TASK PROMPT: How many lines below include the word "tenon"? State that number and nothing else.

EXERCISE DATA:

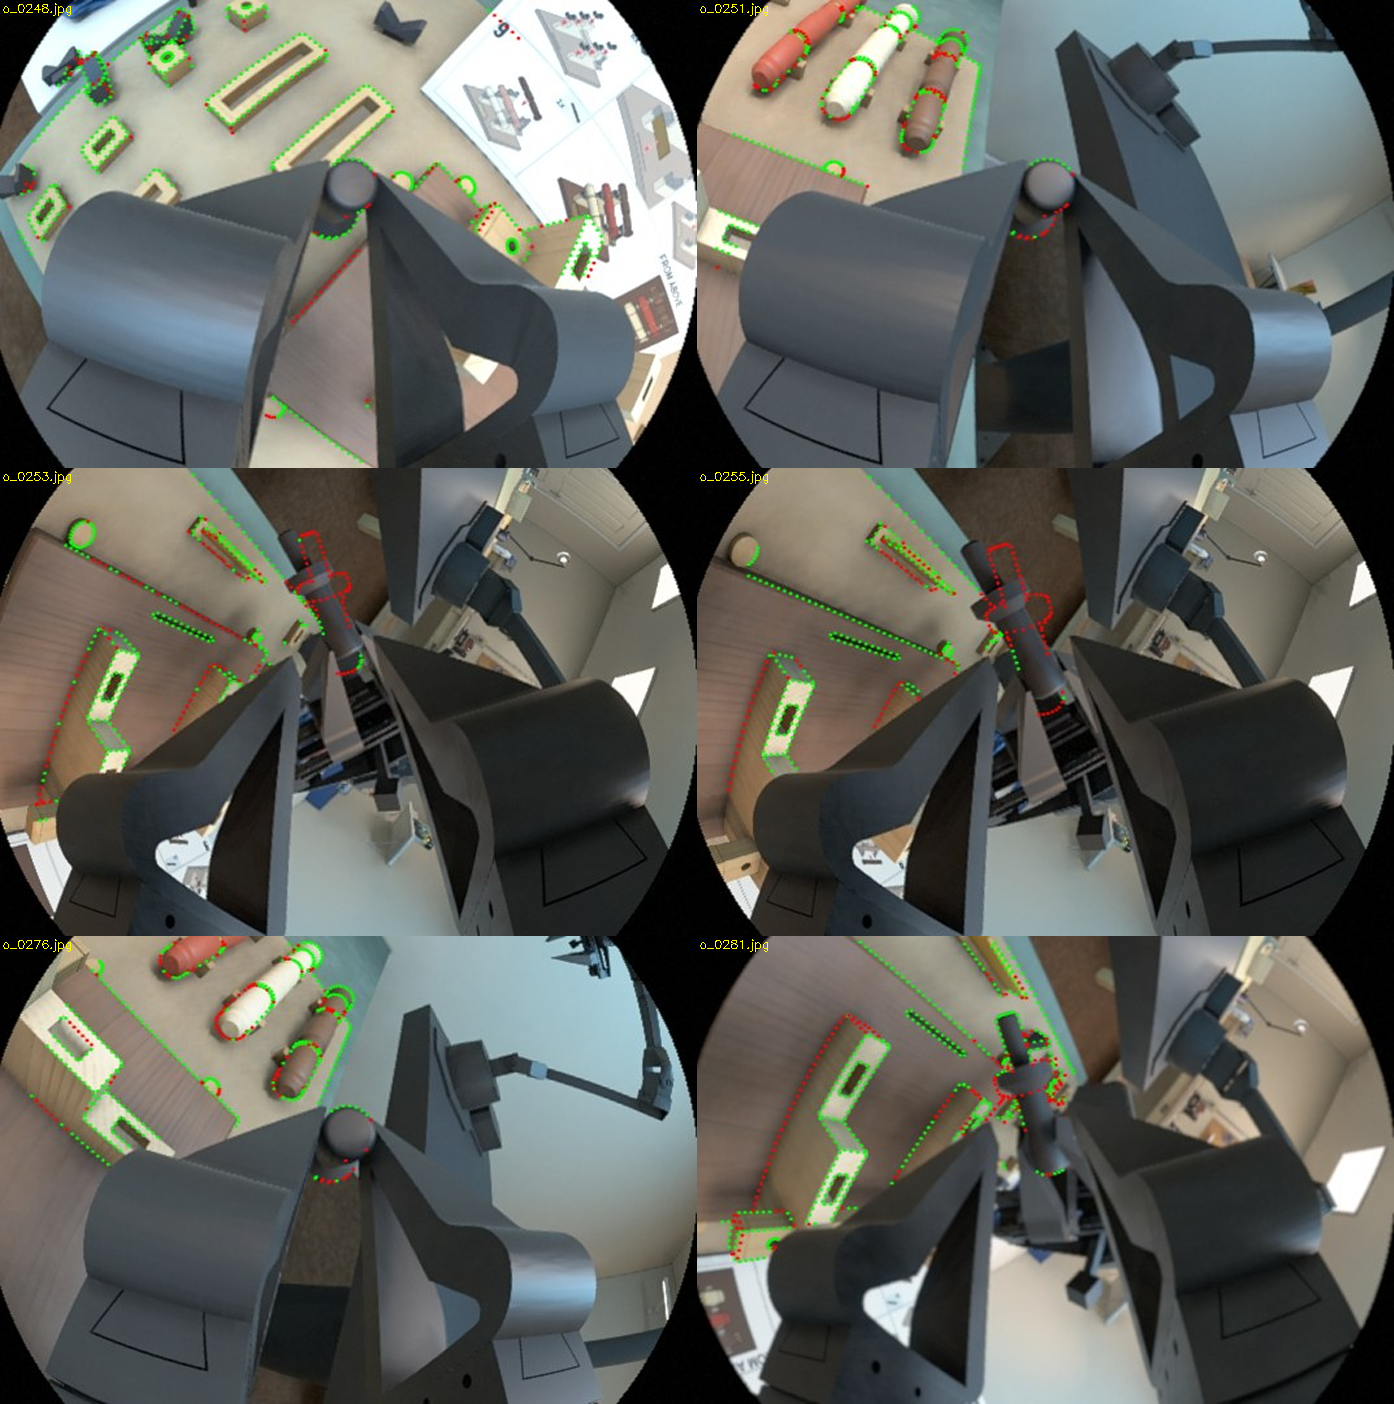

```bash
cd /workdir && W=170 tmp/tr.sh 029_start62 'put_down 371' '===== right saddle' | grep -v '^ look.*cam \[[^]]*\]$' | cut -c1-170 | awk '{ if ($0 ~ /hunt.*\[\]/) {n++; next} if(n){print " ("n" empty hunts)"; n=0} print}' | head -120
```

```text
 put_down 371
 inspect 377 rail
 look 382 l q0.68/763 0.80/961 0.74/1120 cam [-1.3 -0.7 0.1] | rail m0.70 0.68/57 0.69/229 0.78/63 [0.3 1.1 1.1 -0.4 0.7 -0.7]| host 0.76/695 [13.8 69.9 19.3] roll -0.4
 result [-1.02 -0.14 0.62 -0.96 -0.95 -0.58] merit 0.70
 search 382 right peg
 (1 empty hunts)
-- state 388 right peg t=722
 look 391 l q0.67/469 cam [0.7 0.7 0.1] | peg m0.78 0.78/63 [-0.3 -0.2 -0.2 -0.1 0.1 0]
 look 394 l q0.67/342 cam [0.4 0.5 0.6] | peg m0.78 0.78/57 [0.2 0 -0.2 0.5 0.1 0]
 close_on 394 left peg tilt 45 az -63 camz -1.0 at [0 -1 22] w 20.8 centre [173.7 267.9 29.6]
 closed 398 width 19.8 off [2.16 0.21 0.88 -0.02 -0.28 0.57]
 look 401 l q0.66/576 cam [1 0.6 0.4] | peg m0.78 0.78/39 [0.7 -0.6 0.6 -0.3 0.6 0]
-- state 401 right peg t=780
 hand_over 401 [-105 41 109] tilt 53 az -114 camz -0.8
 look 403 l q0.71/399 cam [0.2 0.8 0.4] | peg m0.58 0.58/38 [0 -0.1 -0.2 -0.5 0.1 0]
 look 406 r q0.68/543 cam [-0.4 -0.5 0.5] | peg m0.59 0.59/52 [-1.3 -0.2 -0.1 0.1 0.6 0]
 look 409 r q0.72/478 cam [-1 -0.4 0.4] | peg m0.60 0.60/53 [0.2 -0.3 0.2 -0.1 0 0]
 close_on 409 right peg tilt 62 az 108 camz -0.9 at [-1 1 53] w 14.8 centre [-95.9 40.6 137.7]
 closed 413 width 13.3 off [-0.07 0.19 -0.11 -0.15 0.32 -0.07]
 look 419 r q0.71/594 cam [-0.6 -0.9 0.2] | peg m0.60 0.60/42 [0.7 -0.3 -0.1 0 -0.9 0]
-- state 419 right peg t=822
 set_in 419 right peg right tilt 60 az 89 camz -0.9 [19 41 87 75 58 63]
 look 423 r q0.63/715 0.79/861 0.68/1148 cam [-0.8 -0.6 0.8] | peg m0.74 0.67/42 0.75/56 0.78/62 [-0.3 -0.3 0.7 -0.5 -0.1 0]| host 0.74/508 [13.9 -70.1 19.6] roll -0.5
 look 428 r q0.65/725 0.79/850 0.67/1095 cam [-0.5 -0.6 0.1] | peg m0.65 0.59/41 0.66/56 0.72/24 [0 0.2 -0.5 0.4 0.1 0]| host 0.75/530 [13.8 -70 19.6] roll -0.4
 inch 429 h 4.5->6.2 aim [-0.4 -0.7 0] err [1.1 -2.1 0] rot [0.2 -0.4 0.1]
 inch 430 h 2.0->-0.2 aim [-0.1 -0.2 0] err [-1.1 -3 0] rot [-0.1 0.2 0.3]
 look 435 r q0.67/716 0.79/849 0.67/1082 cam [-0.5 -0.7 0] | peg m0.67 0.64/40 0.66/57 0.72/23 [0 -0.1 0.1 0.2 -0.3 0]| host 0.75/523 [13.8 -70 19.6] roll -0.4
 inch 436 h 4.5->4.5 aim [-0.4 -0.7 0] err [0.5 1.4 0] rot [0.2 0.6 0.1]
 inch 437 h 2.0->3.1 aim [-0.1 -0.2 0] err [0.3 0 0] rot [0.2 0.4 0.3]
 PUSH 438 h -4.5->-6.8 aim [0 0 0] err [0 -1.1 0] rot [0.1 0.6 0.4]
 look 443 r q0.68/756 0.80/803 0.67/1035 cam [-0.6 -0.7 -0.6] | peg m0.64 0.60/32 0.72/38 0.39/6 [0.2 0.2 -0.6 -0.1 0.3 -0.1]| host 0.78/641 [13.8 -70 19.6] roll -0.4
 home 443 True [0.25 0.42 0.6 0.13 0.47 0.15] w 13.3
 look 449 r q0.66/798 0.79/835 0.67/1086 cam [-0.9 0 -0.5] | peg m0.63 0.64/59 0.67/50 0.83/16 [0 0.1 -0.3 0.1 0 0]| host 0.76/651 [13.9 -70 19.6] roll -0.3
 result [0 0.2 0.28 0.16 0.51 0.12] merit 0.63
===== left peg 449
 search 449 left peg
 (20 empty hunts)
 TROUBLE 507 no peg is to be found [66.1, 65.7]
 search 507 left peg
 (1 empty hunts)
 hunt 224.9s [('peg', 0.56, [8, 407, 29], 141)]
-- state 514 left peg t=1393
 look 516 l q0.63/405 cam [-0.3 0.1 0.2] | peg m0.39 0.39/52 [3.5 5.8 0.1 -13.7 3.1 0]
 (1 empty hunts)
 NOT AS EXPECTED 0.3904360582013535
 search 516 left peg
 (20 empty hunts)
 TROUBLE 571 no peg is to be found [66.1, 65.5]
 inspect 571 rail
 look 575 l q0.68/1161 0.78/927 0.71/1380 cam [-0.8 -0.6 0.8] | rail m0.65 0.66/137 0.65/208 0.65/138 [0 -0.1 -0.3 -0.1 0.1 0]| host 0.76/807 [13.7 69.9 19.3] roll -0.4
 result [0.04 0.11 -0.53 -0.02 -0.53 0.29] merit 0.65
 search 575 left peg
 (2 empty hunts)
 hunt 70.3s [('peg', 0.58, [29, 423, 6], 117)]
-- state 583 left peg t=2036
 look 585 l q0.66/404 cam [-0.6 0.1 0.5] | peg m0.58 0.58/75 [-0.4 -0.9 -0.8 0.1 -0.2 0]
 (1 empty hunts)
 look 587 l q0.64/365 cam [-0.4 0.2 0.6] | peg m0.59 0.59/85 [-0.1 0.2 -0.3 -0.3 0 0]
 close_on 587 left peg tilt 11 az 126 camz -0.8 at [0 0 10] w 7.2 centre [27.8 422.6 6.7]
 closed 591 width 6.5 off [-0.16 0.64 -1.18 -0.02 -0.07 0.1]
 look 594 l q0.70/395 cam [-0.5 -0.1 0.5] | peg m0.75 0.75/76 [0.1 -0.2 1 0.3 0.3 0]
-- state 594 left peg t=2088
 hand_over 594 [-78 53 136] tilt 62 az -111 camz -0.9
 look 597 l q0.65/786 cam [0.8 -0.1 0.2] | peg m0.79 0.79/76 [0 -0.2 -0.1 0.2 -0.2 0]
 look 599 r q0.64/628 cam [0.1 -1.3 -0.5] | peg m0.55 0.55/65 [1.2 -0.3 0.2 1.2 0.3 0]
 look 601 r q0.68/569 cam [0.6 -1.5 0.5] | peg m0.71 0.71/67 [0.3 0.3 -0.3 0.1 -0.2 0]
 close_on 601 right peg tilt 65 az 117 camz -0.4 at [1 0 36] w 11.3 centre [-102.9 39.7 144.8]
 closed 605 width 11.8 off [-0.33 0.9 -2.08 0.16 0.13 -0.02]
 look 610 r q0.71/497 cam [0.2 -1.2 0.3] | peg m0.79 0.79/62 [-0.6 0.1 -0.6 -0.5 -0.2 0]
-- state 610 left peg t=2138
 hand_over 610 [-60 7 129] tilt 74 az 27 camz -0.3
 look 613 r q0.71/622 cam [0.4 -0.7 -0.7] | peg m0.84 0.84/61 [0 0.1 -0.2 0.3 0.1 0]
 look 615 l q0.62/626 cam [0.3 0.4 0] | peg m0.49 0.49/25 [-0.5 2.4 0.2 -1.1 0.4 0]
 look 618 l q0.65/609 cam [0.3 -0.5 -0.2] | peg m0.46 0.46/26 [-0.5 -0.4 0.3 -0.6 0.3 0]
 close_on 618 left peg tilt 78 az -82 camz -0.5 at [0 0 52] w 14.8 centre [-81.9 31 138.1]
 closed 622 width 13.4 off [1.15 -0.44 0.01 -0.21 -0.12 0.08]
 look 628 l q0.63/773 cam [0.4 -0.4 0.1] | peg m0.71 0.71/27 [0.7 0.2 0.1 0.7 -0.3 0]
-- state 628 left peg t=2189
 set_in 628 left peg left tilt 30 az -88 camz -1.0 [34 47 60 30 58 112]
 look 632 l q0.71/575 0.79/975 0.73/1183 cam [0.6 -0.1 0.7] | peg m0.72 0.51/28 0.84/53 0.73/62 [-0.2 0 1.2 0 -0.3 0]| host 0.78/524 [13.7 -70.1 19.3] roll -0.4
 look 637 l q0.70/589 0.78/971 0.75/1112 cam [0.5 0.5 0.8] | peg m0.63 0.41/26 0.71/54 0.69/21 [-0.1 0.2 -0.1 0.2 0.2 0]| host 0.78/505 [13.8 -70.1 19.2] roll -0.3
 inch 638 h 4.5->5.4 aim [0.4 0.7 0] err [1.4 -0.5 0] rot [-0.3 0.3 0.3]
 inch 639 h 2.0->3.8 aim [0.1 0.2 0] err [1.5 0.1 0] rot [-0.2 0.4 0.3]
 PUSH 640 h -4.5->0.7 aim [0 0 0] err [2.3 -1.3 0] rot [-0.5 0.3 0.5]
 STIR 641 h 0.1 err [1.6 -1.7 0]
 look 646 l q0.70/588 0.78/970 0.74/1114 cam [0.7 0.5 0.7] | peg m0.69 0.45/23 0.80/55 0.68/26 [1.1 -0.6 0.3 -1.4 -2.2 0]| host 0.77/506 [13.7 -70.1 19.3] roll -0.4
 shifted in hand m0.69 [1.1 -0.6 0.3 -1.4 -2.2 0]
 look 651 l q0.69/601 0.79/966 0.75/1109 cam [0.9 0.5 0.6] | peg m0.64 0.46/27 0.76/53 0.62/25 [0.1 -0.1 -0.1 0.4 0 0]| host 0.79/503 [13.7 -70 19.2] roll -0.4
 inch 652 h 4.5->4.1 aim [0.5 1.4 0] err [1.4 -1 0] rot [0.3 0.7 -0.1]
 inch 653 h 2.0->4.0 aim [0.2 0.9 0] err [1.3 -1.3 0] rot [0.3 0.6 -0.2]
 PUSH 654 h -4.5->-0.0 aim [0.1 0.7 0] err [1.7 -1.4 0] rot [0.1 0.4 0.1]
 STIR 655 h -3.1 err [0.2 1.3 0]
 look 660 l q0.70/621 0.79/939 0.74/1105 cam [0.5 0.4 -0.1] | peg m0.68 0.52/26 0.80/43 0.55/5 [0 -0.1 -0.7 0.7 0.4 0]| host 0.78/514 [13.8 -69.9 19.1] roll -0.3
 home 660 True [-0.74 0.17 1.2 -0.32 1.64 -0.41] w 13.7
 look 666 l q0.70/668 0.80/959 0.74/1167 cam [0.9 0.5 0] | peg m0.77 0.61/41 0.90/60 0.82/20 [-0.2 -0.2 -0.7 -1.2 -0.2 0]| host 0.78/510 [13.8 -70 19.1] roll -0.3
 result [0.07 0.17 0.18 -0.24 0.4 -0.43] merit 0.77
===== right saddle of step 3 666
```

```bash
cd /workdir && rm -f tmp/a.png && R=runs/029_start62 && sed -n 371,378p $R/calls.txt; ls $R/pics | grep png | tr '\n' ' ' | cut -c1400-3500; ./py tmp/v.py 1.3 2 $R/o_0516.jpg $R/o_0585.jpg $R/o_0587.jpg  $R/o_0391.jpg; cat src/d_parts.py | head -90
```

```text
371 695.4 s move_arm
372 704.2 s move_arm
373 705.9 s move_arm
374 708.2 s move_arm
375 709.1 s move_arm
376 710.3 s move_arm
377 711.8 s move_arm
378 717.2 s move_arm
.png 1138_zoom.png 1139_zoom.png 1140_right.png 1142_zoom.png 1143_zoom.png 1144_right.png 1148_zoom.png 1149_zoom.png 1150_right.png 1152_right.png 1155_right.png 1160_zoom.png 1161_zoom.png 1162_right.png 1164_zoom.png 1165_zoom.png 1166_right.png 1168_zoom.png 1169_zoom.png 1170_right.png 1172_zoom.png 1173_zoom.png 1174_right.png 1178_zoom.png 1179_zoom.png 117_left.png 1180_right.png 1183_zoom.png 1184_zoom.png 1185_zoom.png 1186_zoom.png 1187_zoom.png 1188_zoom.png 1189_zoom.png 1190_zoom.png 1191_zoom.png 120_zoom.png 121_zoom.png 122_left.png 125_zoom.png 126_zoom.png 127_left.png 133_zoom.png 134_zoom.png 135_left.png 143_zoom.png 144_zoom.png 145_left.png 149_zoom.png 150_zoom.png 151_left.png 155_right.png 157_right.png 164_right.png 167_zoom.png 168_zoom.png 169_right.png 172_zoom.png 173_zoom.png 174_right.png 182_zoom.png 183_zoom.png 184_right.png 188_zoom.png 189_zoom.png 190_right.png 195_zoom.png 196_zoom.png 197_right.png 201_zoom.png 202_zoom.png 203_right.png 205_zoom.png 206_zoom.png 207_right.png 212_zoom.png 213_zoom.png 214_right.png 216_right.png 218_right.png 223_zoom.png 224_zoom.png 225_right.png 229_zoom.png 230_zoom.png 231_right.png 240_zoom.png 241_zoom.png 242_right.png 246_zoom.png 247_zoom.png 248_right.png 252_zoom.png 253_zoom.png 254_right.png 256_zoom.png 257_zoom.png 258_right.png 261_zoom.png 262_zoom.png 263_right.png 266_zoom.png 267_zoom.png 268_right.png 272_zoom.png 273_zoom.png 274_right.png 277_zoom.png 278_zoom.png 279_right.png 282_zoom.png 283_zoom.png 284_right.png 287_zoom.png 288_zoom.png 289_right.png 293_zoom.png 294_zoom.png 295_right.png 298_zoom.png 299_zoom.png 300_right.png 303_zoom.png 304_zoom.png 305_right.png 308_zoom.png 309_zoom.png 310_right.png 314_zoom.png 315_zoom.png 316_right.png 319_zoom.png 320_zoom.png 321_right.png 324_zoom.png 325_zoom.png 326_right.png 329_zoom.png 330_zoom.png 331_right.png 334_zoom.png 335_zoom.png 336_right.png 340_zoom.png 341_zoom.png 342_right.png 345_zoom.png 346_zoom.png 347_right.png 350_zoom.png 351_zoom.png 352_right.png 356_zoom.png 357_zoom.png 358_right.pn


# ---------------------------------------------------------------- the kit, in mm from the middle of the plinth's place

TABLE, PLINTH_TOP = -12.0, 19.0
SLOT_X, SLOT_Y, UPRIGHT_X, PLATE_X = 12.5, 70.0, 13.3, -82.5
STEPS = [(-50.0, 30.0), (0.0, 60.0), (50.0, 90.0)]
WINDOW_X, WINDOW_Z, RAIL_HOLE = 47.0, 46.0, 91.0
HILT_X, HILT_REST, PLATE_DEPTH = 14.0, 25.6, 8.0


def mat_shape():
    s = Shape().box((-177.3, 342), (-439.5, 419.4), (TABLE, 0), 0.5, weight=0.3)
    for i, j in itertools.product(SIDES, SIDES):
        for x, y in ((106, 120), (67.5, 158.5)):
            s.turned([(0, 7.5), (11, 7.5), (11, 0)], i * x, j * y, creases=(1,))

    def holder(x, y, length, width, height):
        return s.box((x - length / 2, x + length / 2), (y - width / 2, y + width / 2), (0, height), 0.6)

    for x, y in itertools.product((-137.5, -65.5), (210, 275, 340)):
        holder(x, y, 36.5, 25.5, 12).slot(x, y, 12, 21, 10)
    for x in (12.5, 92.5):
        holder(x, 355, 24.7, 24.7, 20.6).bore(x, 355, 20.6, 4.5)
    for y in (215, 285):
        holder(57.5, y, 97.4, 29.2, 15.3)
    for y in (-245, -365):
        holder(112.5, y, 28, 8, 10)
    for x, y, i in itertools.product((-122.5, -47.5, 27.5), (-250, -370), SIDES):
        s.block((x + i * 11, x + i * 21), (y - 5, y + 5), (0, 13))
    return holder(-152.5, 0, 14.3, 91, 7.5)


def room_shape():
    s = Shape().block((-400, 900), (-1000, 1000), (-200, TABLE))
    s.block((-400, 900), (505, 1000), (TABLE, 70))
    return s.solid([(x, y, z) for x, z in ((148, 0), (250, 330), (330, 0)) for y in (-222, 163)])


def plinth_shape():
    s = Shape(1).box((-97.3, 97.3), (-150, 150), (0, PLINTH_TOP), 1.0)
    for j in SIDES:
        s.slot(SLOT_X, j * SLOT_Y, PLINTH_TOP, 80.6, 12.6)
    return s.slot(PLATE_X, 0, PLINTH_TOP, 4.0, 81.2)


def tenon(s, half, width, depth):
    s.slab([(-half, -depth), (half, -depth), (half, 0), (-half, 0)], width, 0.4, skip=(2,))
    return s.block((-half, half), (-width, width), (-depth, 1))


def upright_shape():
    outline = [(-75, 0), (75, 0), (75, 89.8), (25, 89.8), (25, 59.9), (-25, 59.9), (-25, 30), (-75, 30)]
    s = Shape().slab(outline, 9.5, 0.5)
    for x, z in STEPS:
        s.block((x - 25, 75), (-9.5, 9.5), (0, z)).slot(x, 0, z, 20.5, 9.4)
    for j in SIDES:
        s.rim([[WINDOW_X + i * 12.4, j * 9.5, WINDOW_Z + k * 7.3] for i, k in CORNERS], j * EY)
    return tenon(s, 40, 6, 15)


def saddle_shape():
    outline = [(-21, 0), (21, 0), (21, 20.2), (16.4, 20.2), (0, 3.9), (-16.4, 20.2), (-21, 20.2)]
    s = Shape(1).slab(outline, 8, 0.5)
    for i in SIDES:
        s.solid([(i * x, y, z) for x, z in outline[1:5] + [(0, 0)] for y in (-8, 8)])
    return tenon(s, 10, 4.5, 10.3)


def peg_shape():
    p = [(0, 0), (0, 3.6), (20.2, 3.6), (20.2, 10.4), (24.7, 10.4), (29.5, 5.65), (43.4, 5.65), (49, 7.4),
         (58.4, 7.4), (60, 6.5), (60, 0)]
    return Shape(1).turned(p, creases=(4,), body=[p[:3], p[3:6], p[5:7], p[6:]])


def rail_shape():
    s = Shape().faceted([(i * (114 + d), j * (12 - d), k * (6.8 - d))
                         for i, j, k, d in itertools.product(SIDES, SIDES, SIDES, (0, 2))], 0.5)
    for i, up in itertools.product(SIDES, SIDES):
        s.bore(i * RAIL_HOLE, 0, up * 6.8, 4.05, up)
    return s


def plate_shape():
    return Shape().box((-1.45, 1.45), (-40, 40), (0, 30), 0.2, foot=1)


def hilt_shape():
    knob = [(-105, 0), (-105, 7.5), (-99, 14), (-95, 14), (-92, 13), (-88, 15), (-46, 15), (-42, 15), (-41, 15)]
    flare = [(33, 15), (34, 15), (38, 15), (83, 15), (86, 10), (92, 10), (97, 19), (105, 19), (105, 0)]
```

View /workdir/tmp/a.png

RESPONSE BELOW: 3